Bajo El Verde De Tus Ojos (Carta A Tu Muerte)

Han sido tiempos muy difíciles sin ti.
A veces la sensación de ya no poder hablar contigo me ha presentado a la demencia muy de cerca, no quiero volverme loco, pero en verdad quisiera hablar contigo una última vez.
Quizá ésta es esa vez.
Sé que leerás estas letras a través de mis ojos, que sentirás lo que yo cada que escriba una palabra, porque no puedo pronunciarlas ya que mi voz se quiebra. Al menos al escribir puedo fluir, llorar y quebrarme sin dejar de escribir.
Hay bastantes recuerdos que giran en mi cabeza y vienen cada noche, cada que mi vista se topa con algo que se relaciona contigo.
Me hubiera gustado que estuvieras ahí si en algún momento logro algo magnífico y decirte: “mira hasta donde he llegado, al fin me decidí a escribir como siempre me lo pediste”. Me parte el corazón saber que hay cosas que no vamos a vivir juntos, fuiste una de las razones por las que llegué tan lejos… por la que me esforcé.
No sé dónde estás, no creo en un cielo o un infierno, los estereotipos de vida después de la muerte se rompieron cuando te fuiste, pero estés donde estés espero estés tranquila, que hayas encontrado la paz.
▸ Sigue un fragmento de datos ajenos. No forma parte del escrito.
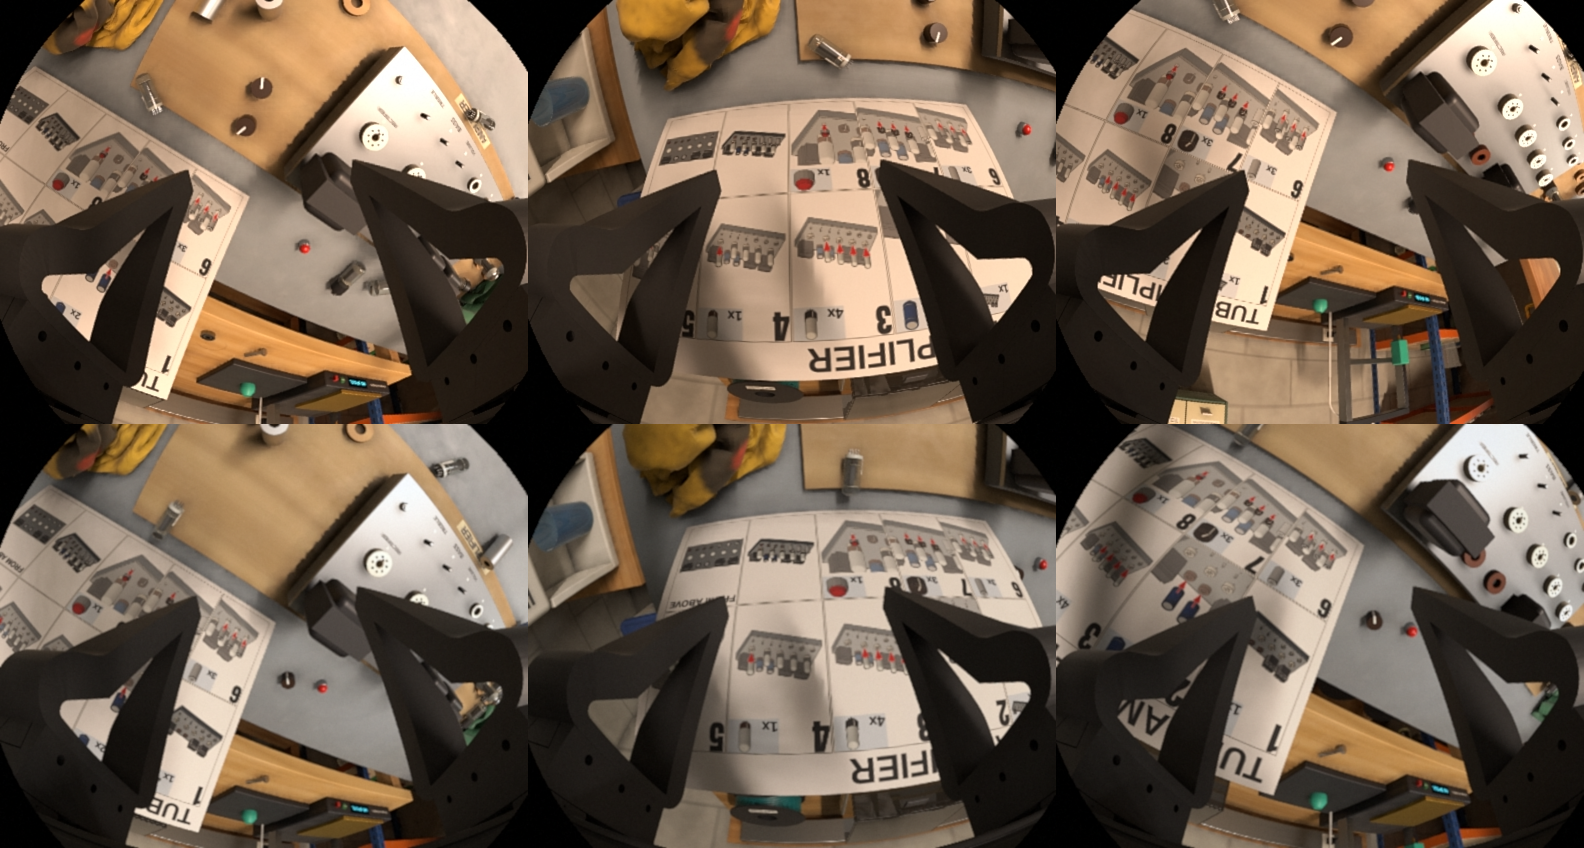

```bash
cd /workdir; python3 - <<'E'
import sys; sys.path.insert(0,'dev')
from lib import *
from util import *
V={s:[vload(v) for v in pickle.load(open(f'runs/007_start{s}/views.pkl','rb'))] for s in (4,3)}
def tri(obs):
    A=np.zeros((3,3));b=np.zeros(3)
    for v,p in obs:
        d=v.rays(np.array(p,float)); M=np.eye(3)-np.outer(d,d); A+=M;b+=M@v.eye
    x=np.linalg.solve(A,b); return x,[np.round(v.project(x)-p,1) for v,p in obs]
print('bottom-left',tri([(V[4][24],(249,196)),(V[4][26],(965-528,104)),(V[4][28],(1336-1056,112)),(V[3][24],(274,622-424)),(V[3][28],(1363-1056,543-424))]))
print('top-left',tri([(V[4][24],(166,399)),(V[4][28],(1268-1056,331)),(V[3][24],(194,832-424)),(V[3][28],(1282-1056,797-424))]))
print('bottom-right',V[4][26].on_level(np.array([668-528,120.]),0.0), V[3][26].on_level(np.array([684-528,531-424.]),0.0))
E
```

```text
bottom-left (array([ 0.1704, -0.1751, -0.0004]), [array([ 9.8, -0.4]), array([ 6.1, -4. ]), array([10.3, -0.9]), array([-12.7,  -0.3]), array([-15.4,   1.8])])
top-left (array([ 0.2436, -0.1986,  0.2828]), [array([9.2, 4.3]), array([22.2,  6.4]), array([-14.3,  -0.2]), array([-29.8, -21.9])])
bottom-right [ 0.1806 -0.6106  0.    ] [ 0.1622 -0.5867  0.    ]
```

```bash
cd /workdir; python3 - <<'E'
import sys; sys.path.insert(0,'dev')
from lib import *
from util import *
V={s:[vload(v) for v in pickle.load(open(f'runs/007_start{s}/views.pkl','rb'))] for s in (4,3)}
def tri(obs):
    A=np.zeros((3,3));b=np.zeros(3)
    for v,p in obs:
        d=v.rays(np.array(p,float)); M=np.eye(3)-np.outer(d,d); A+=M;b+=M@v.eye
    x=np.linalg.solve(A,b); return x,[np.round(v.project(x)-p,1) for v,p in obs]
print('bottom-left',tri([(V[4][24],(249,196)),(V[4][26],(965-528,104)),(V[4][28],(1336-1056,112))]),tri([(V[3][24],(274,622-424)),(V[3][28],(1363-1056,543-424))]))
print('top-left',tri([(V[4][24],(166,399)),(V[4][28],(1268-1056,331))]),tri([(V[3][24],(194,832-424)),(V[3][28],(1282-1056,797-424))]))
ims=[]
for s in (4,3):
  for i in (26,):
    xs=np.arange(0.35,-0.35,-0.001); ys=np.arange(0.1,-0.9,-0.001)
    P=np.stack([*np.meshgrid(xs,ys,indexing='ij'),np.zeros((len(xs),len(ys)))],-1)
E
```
Yo…Yo sé que te extrañaré hasta el día que muera, quizá no pude decirte “adiós” pero fue porque este no es el final, te veré del otro lado cuando sea mi turno. Esperaré mucho tiempo o poco, no lo sé, pero será tortuoso esperar volver a sentirte, a abrazarte.
Lo siento mucho, quiero decirte que en verdad lo siento mucho por todo, por no estar ahí el día que decidiste partir. Porque tú decidiste esto, tomaste una decisión y te fuiste y no te preguntaste ni por un maldito segundo qué pasaría conmigo, si me iba a doler…, pero ya no te odio, también te he perdonado…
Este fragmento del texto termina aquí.